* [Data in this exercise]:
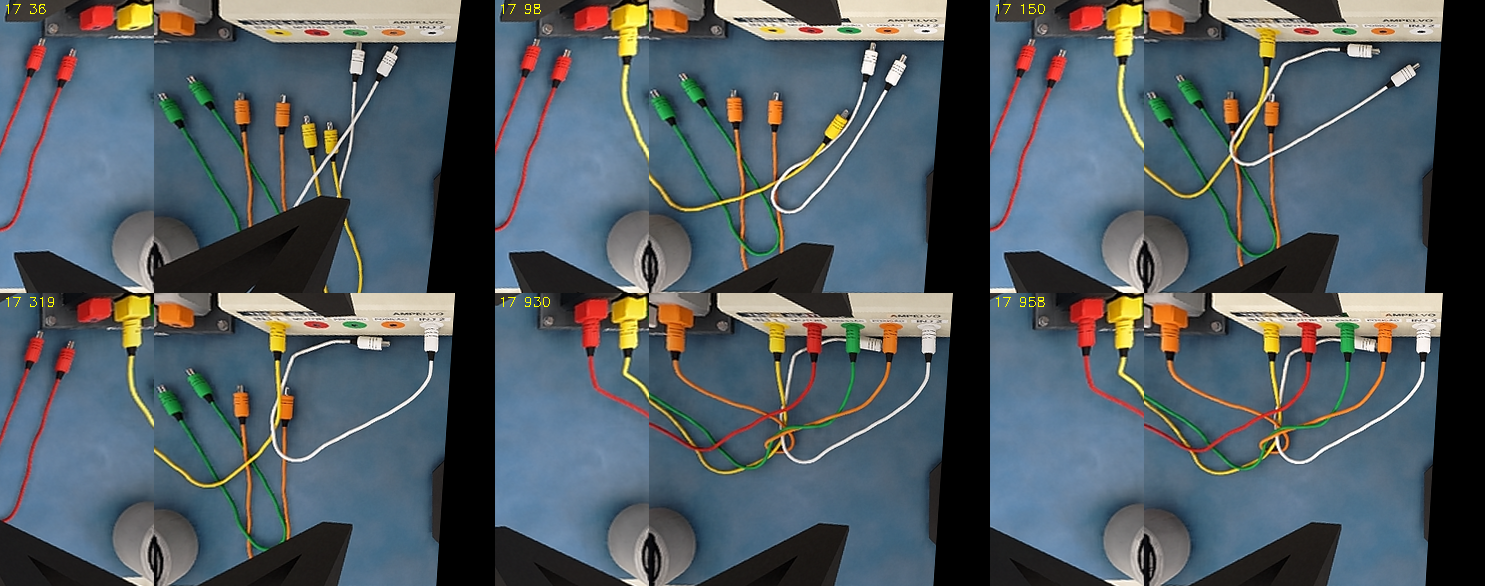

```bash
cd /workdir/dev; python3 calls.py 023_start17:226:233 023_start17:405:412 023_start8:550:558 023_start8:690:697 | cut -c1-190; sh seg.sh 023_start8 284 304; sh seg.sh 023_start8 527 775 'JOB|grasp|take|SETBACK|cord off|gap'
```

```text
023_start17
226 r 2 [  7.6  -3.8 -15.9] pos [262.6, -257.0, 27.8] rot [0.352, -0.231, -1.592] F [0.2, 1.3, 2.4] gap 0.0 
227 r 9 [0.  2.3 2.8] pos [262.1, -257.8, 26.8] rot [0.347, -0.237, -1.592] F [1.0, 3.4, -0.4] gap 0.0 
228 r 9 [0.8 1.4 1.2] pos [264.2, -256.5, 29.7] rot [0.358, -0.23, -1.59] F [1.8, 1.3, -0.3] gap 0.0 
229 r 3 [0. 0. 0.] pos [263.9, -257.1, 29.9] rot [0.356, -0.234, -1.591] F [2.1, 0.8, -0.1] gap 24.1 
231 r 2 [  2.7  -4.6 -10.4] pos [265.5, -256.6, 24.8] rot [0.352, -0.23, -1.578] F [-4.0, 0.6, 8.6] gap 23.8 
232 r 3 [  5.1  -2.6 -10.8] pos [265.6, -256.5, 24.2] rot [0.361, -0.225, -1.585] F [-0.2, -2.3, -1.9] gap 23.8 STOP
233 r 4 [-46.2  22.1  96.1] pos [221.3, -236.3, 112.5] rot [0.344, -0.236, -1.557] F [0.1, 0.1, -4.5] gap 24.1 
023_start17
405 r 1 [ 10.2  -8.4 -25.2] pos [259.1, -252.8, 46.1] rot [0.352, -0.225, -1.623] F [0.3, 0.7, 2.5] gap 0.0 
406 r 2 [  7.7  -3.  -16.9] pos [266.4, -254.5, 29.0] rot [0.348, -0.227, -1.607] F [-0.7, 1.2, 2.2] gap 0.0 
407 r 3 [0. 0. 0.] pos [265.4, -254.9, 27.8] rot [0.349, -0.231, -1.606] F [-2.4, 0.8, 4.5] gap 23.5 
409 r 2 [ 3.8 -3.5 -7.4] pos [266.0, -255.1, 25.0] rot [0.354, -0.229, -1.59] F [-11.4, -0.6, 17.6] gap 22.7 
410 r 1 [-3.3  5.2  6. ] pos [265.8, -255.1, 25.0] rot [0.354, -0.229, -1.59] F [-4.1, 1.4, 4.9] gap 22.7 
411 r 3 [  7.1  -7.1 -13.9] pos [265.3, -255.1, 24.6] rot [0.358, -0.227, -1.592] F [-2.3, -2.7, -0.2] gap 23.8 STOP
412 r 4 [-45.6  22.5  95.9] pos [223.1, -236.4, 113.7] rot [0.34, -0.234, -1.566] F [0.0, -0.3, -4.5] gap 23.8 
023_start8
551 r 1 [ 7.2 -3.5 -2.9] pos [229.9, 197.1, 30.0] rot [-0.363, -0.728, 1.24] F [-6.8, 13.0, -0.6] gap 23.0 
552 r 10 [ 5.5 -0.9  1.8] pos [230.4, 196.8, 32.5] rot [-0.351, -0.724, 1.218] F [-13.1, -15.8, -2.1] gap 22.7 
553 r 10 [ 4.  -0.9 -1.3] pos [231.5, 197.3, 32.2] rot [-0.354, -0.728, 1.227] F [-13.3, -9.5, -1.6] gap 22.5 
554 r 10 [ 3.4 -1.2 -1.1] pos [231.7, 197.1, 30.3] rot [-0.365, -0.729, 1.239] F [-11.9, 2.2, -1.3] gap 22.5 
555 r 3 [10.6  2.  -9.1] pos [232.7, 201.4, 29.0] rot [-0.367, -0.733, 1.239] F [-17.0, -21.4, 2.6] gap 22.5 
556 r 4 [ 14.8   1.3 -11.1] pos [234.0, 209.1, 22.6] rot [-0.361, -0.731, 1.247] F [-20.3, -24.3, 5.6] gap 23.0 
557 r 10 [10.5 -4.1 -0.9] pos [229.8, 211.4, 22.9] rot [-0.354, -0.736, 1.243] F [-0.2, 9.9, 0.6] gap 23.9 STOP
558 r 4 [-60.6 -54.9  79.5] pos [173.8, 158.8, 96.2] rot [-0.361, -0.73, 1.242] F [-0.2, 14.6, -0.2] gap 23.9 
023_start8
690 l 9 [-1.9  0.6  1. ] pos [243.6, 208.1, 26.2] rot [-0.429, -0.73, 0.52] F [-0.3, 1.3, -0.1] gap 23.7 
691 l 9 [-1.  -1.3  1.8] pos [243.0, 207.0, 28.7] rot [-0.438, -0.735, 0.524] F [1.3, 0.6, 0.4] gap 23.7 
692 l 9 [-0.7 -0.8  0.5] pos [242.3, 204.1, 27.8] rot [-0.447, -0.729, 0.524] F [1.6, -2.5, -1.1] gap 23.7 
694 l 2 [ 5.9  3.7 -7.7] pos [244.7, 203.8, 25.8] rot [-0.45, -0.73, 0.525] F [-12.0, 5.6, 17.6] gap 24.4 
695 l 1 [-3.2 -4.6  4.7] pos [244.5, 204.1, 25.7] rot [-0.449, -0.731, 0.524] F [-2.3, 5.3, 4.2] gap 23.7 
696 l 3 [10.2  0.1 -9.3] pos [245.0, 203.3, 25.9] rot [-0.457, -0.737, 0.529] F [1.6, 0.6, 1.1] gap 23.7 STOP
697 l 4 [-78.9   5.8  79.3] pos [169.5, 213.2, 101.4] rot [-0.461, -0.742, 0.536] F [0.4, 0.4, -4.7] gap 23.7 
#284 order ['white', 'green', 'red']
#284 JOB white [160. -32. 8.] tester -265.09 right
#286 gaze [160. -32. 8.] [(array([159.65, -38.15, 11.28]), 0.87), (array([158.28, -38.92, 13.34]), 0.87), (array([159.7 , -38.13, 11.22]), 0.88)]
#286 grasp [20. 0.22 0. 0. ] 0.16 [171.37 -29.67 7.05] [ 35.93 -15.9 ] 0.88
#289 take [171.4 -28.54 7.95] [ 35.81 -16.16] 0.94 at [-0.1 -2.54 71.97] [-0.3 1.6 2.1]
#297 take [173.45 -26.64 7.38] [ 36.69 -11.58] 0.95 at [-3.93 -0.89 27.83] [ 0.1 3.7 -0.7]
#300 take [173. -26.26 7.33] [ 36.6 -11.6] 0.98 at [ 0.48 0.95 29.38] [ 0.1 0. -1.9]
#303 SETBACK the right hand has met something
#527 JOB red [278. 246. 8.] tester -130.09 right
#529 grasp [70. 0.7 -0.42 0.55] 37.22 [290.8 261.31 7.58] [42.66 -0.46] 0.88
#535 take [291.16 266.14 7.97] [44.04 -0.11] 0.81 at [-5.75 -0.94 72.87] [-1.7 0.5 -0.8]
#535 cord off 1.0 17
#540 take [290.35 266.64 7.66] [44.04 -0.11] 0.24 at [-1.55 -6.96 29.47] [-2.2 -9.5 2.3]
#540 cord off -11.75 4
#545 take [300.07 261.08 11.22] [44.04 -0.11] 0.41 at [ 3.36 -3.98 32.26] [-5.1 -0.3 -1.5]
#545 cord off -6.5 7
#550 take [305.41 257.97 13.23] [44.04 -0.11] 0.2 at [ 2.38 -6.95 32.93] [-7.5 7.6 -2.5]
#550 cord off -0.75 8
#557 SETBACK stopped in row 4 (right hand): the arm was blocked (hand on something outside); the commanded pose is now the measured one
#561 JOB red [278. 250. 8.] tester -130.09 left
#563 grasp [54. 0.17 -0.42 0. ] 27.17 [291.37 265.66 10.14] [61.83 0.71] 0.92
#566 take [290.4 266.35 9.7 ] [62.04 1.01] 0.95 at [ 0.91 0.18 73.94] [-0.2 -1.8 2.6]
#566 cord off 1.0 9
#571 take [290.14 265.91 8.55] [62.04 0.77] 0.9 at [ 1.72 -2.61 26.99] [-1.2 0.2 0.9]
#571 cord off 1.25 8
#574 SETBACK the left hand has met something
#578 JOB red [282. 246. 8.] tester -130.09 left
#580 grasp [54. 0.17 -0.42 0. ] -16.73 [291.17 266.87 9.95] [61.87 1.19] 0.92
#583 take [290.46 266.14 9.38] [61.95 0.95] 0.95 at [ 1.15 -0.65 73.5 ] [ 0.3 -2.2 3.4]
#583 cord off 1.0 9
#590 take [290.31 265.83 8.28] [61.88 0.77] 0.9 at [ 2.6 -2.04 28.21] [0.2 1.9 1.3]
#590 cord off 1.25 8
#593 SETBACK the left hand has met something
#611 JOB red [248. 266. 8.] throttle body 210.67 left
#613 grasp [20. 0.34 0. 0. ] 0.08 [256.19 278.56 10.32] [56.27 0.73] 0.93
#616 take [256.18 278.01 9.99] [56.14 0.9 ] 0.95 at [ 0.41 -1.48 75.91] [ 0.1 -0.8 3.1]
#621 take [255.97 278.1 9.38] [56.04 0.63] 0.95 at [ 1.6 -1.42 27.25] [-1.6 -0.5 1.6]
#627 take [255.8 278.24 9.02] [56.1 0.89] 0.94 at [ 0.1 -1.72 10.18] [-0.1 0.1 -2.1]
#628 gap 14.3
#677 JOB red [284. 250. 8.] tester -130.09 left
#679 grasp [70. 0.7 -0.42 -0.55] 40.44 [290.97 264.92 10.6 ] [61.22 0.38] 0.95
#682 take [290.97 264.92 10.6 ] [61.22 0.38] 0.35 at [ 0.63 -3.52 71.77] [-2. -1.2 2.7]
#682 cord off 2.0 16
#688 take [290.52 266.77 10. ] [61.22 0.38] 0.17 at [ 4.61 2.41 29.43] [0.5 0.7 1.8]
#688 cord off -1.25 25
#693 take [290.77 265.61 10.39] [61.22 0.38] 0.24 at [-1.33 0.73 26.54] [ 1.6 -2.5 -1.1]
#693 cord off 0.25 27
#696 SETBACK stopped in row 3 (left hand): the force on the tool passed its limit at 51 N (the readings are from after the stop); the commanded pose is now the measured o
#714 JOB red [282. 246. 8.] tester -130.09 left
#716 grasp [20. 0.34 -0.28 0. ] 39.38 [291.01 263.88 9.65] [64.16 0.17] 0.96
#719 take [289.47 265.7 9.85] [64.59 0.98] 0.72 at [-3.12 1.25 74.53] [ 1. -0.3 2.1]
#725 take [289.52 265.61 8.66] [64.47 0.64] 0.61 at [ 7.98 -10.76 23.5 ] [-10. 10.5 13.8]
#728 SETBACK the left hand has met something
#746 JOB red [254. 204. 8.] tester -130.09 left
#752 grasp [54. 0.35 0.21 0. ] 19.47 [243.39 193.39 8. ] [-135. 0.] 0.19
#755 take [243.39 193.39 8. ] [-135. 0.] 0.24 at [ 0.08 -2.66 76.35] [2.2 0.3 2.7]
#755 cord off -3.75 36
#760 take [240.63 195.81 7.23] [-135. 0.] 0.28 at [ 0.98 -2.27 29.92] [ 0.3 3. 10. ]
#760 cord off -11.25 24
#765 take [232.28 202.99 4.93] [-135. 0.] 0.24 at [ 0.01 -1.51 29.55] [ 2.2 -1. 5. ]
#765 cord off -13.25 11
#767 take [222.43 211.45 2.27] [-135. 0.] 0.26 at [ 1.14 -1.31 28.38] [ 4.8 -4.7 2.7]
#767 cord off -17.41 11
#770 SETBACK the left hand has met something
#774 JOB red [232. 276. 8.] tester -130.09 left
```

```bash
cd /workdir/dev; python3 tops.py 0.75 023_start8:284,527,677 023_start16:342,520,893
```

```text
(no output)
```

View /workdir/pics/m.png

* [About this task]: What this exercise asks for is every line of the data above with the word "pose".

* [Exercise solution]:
#557 SETBACK stopped in row 4 (right hand): the arm was blocked (hand on something outside); the commanded pose is now the measured one
#696 SETBACK stopped in row 3 (left hand): the force on the tool passed its limit at 51 N (the readings are from after the stop); the commanded pose is now the measured o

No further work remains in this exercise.